Author|Space Monkey
Tokens are expensive; burning them hurts.
This is not only the voice of those currently obsessed with Vibe Coding, but even the big tech companies in Silicon Valley that previously frantically promoted Tokenmaxxing have started to set token restrictions for their employees.
However, an unconventional point is that for those currently using AI subscriptions, the tokens you are using have already been subsidized by major AI companies, and the maximum subsidy could even be as high as 70 times the subscription fee!
What is even more worrying is that the two leading AI players, OpenAI and Anthropic, have entered the IPO sprint stage. Once the two companies go public,
will it resemble the “subsidy war” of the internet era where the remaining companies start raising prices, causing token prices to return to rational levels?
The good news is that this situation may not occur. Recently, Bill Maris, the founder of Google Ventures, raised a question on the All-in podcast:
If Google decides to cut token prices by another 80%, how would OpenAI and Anthropic respond?
Interestingly, not long ago, the startup team Agnes AI explained in detail the possible arrival of the “Token Free Era” during a live broadcast with Geek Park.

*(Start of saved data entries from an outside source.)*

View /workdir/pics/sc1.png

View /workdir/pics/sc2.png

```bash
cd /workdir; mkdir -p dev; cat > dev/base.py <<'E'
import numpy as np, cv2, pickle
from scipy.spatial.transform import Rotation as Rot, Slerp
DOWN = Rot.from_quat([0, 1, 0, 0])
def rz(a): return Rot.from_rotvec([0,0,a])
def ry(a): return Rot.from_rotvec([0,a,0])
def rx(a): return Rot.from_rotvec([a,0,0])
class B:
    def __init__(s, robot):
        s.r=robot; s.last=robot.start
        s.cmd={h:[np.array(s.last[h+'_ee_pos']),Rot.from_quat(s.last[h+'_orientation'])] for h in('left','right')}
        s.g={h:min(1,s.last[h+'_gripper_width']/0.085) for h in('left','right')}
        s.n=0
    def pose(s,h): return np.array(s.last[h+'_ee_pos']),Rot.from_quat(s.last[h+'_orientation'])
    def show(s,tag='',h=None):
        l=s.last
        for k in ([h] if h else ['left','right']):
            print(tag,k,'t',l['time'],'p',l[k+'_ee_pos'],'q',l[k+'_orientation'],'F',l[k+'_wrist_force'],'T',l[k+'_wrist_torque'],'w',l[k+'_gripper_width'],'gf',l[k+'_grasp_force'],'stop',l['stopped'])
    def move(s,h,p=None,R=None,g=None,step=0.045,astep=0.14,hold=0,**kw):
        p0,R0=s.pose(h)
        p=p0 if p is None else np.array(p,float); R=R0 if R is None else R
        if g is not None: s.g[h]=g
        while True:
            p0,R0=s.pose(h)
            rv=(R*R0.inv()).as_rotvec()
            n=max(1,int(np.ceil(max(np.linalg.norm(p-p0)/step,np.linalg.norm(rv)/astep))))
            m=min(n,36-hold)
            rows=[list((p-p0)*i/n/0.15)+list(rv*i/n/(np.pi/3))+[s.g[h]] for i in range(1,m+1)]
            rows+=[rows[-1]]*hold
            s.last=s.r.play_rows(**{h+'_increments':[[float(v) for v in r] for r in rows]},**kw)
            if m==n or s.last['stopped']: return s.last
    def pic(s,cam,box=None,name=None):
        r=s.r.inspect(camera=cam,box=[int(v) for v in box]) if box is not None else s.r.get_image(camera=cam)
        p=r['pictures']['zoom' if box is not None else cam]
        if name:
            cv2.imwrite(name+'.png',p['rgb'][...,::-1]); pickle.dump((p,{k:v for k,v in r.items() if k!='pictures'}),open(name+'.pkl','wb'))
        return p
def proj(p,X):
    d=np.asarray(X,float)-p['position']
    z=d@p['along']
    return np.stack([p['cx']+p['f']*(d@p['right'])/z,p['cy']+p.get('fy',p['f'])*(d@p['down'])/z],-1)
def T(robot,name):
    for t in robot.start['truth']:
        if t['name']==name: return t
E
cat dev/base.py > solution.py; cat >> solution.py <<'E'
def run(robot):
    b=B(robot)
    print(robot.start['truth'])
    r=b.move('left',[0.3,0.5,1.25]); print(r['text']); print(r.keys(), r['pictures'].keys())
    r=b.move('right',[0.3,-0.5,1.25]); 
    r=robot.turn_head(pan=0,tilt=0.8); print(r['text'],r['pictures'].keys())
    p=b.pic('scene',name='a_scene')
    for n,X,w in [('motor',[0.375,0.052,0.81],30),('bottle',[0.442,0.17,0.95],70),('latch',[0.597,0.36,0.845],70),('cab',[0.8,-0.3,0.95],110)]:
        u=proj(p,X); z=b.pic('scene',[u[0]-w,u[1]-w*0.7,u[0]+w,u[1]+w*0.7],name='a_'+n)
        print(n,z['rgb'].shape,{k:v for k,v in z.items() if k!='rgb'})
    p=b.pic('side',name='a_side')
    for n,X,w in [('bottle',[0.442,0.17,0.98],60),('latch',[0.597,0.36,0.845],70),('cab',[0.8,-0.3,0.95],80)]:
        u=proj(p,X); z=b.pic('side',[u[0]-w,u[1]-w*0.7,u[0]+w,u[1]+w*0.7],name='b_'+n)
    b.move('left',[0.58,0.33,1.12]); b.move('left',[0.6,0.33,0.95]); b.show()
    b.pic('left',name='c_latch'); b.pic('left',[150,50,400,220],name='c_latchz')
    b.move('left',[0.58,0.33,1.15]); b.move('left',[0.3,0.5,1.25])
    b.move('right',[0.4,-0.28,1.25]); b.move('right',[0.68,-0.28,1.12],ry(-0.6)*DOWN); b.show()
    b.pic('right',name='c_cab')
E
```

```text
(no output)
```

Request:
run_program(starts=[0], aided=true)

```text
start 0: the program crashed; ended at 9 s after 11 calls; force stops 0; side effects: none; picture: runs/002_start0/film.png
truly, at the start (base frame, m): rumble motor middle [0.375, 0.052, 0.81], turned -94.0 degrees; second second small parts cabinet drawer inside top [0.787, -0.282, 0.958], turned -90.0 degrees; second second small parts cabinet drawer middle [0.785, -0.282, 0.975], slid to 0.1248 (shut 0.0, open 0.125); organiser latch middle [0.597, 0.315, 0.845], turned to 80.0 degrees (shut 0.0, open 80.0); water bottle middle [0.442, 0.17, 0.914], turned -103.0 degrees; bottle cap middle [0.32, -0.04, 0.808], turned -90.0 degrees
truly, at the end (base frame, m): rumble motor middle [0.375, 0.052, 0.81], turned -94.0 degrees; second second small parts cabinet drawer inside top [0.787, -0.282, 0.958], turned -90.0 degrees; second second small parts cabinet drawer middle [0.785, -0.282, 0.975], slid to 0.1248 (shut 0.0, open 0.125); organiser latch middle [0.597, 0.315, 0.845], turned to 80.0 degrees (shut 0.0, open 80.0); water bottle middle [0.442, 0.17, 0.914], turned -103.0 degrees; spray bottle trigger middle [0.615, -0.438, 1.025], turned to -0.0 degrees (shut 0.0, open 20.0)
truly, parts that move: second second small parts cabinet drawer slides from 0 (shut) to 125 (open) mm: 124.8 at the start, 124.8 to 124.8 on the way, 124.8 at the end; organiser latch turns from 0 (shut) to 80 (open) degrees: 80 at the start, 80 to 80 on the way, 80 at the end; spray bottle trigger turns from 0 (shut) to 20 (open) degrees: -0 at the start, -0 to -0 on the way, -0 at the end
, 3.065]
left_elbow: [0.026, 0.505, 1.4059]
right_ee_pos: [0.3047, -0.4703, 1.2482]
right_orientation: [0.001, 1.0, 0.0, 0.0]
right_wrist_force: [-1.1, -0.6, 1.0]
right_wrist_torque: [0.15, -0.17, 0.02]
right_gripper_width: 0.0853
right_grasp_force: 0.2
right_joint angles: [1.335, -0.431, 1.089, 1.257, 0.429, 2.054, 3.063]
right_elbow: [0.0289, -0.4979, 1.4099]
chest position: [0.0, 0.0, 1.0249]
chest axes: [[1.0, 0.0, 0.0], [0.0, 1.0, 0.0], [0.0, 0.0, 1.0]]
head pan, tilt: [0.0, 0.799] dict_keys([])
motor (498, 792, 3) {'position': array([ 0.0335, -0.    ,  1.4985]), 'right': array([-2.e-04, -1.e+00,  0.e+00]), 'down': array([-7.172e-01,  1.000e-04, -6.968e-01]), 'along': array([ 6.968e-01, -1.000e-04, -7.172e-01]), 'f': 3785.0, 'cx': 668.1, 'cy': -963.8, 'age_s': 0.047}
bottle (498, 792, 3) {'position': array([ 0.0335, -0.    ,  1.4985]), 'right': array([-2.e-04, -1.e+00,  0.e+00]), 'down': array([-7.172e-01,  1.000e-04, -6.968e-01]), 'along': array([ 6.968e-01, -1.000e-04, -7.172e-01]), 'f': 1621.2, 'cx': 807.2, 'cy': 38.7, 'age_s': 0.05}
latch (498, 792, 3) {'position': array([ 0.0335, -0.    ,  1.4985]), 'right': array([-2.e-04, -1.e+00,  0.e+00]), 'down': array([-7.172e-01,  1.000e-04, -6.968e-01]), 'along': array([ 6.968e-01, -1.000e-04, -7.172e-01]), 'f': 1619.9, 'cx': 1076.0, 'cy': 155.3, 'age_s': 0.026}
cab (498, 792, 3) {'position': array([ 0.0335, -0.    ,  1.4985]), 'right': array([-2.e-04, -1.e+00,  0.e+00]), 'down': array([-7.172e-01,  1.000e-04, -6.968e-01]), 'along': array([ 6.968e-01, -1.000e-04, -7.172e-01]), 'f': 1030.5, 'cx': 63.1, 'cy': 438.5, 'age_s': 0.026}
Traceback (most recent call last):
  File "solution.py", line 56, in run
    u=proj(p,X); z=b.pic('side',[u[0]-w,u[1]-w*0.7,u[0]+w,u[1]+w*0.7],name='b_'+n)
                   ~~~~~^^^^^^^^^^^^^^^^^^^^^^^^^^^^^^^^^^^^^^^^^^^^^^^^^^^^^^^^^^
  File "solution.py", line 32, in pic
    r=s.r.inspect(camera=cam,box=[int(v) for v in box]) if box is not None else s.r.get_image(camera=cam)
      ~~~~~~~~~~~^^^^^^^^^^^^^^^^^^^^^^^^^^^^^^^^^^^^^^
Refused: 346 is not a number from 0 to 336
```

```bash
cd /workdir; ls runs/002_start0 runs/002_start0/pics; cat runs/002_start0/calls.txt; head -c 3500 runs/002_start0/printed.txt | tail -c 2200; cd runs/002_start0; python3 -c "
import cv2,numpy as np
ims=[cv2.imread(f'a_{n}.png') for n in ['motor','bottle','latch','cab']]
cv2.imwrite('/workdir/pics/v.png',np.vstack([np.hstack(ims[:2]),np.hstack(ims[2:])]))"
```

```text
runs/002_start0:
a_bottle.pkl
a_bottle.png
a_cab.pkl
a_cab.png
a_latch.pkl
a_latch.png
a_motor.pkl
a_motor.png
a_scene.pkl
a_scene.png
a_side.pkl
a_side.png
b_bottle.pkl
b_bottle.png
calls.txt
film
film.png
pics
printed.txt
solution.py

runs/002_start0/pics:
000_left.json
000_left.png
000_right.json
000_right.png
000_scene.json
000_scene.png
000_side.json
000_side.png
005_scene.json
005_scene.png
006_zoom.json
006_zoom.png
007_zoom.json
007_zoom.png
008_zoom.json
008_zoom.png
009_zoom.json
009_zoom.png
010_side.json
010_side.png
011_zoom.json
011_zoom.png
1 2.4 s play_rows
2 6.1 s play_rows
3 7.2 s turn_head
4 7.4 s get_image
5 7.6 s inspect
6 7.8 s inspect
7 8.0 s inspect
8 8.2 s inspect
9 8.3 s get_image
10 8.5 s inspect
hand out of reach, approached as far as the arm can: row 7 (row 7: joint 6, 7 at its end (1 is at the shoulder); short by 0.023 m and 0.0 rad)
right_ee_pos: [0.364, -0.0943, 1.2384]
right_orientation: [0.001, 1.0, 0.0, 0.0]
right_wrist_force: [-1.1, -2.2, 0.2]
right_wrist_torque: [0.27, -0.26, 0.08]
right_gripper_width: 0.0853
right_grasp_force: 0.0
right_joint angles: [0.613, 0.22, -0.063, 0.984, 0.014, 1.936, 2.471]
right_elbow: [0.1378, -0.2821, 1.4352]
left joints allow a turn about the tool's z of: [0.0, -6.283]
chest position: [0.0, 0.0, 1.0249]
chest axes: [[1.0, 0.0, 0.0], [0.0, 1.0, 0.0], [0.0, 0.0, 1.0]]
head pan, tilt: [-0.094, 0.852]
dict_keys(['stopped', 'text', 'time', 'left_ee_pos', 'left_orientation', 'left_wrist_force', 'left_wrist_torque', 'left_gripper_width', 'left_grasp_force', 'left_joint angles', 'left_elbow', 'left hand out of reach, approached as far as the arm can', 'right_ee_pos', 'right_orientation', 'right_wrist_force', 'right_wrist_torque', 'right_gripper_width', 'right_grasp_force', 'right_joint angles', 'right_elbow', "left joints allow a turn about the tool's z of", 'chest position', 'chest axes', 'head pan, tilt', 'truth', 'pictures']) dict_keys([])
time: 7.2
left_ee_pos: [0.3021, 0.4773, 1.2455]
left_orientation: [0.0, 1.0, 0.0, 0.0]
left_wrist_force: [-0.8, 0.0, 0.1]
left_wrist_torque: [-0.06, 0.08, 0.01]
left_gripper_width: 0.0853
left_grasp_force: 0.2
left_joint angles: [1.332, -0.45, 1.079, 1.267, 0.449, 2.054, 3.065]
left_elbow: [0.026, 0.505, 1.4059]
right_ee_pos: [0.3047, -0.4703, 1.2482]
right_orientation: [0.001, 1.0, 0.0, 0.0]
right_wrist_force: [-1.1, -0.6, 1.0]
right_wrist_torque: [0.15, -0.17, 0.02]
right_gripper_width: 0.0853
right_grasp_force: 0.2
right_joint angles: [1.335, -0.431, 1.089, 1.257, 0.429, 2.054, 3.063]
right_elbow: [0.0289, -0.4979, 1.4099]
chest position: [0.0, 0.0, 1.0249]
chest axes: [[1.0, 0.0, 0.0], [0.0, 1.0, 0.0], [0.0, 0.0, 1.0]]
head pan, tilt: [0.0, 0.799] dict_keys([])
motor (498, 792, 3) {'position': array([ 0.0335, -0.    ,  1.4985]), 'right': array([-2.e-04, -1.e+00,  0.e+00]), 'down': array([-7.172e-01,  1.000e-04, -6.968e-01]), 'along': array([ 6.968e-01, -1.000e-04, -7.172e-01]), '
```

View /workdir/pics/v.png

So, will token prices rise or fall in the future? And what does this mean for those who are already addicted to AI?
01 Token subsidies are burning out
Why do we say that token prices are actually not high right now?
Because at least in the AI subscription model, the current prices of various AI companies are already the "discounted prices" after subsidies.
Recently, SemiAnalysis conducted a detailed assessment comparing the actual token consumption value and subscription fees under the subscription models of OpenAI and Anthropic.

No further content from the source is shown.